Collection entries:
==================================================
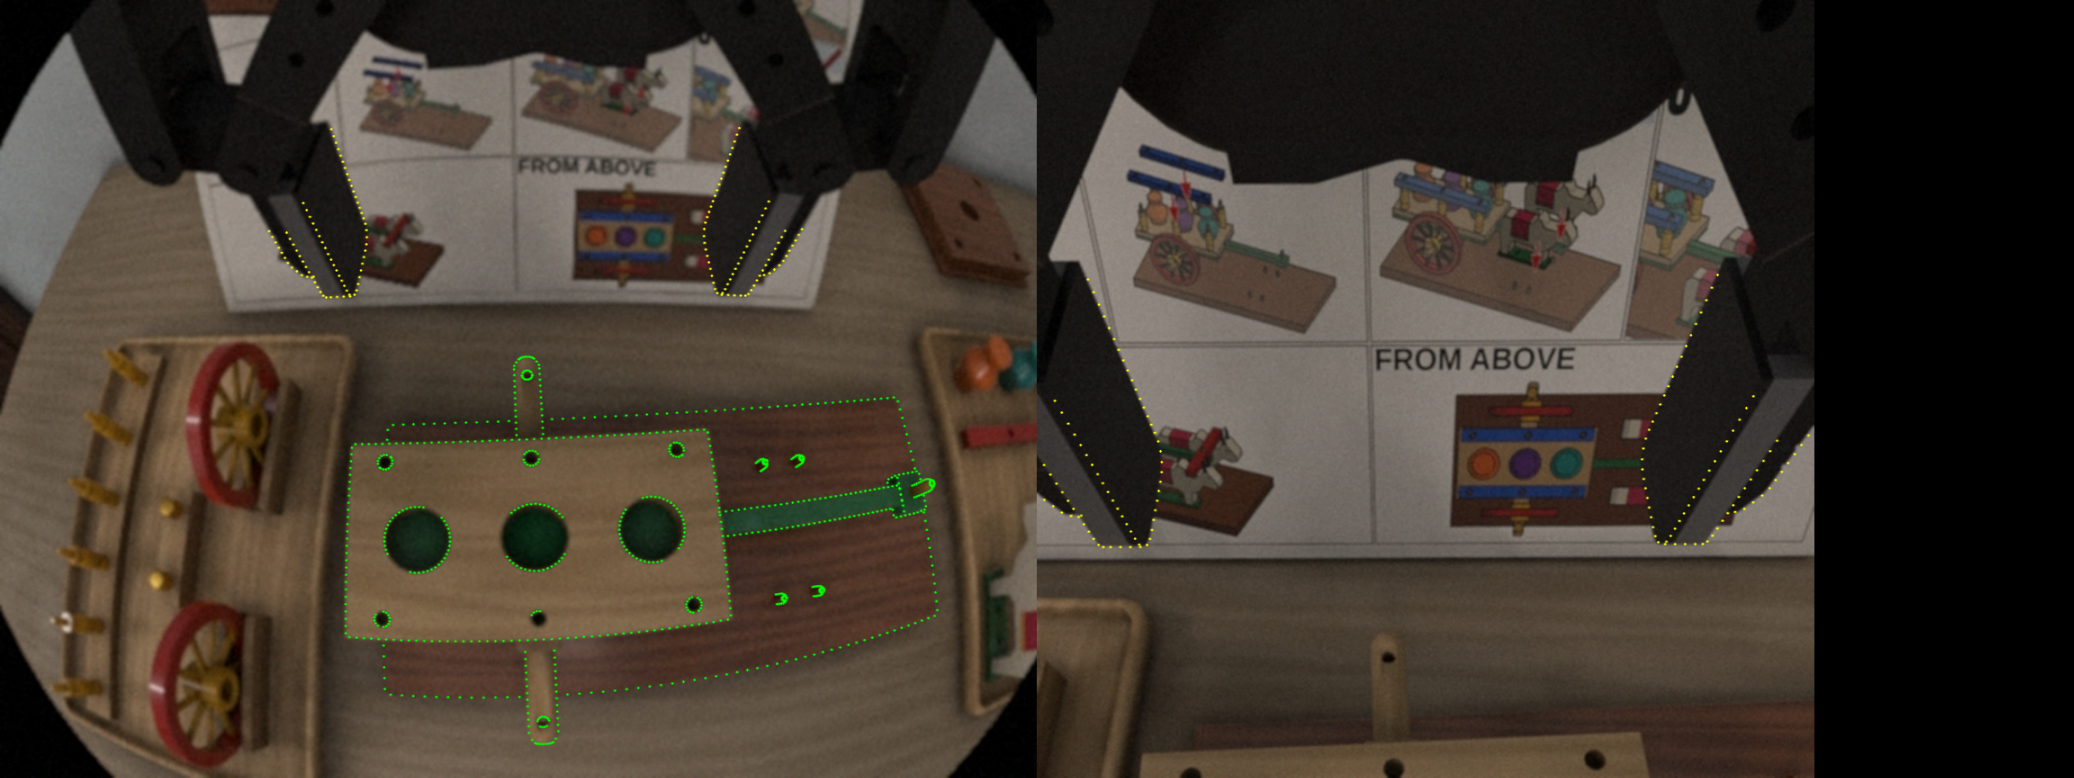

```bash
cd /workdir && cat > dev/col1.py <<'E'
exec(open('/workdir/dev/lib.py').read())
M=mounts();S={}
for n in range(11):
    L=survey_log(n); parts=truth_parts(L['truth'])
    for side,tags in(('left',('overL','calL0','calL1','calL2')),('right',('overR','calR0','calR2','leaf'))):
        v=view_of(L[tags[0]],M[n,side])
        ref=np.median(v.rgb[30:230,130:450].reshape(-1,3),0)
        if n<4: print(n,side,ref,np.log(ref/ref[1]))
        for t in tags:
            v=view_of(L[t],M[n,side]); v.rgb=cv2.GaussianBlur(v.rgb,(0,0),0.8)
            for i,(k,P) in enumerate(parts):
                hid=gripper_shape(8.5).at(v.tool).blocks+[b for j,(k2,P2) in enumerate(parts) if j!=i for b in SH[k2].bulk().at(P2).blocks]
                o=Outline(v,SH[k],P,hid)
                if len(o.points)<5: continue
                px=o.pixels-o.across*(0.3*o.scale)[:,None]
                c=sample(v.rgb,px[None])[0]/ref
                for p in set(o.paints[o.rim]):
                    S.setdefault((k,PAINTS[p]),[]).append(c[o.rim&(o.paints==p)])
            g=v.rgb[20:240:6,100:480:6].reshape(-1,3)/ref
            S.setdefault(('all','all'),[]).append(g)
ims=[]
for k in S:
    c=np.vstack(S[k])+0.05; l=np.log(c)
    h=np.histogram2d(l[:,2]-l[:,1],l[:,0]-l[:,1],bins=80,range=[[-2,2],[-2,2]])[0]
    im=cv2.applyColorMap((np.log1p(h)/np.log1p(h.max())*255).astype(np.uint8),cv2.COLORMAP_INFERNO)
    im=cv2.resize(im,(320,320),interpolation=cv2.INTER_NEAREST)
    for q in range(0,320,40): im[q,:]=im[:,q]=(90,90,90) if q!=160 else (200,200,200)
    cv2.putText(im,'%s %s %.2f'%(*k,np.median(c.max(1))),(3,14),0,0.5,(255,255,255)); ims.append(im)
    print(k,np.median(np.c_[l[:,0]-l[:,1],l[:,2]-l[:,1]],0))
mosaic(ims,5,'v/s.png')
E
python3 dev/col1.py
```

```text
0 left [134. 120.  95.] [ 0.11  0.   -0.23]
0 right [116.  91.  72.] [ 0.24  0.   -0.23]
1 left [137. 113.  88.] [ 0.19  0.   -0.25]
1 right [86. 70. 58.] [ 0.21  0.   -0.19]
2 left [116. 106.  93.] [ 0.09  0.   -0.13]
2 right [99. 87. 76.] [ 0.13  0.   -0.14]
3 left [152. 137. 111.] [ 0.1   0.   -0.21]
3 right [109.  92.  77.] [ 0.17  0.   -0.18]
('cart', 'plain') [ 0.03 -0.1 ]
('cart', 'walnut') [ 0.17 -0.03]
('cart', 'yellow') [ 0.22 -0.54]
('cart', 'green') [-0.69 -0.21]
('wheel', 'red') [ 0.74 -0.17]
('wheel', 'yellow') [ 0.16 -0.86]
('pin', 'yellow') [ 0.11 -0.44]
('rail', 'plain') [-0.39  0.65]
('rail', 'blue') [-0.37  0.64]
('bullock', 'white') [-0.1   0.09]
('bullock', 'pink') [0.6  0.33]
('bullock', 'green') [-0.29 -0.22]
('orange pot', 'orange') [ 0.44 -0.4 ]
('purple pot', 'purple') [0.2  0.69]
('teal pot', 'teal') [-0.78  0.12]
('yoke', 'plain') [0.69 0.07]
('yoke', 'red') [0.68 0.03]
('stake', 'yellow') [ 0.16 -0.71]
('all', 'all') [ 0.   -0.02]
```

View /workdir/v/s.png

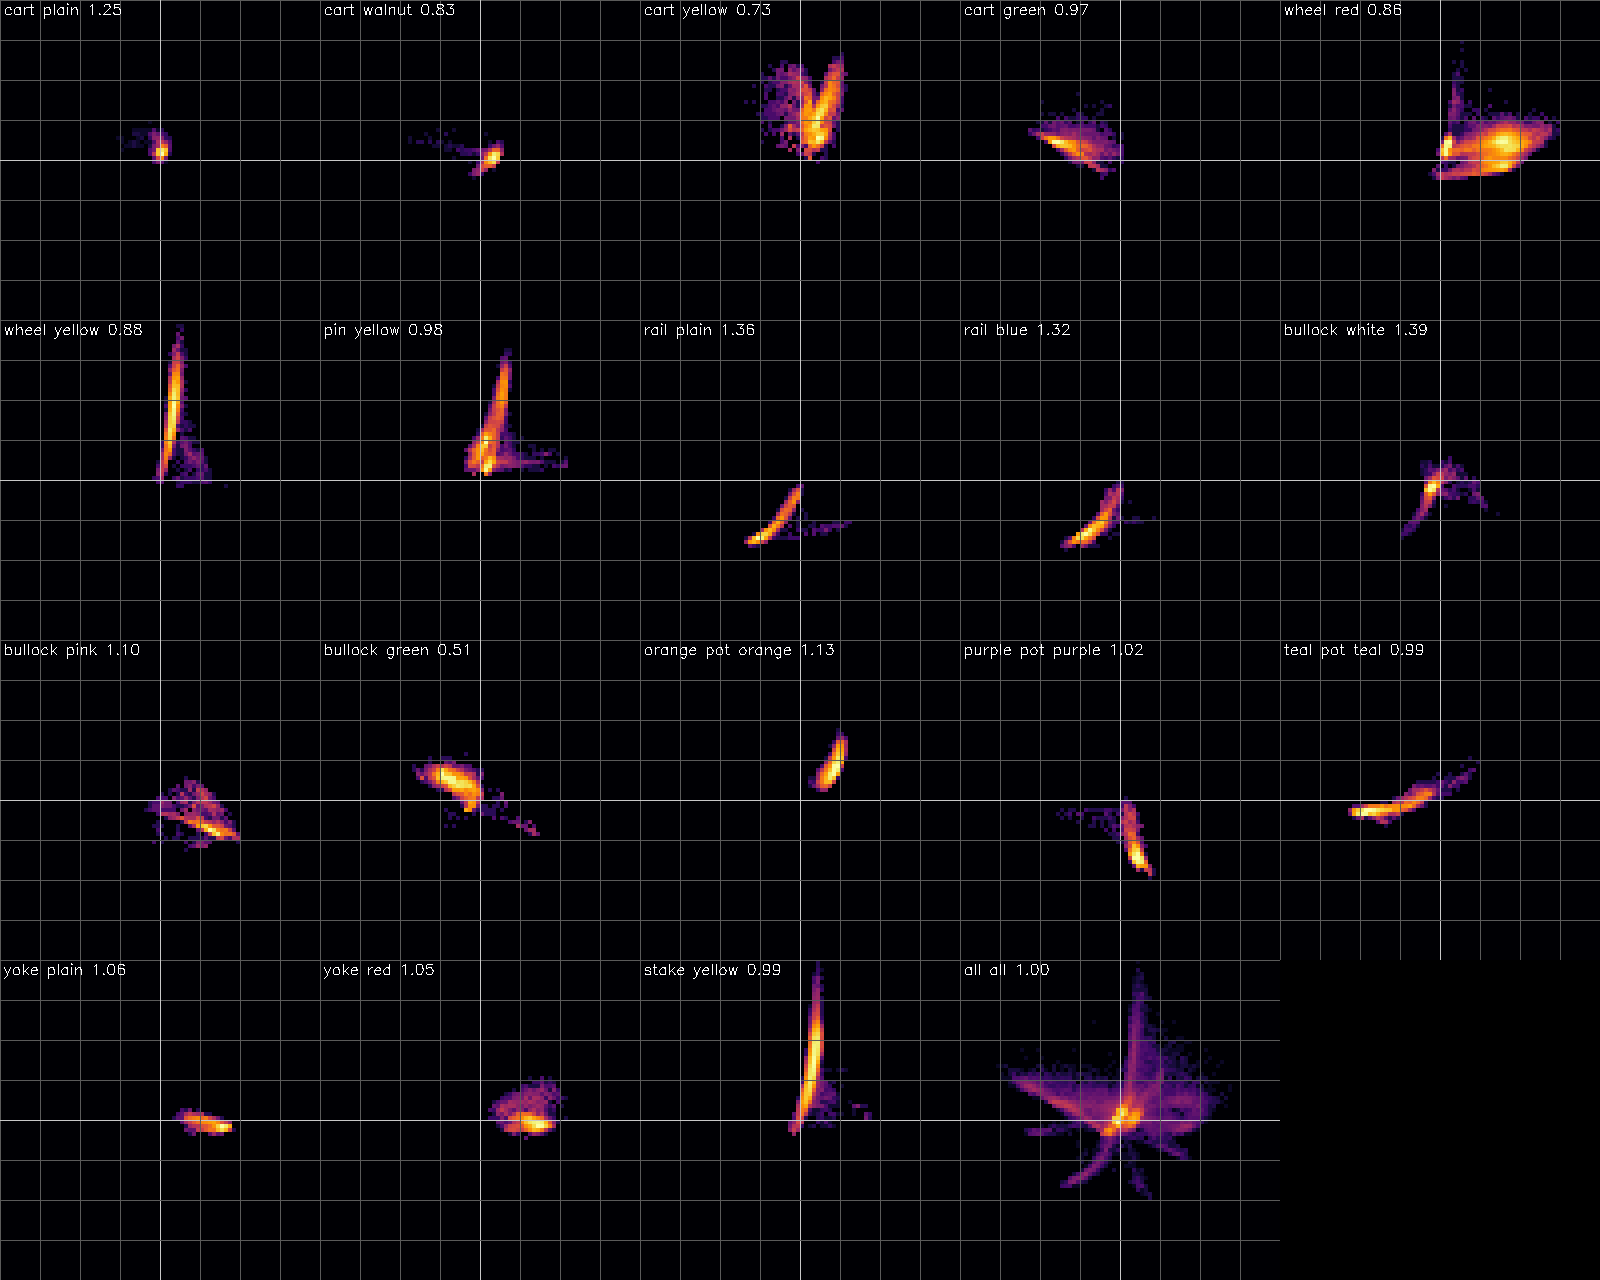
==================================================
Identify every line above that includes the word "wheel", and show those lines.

('wheel', 'red') [ 0.74 -0.17]
('wheel', 'yellow') [ 0.16 -0.86]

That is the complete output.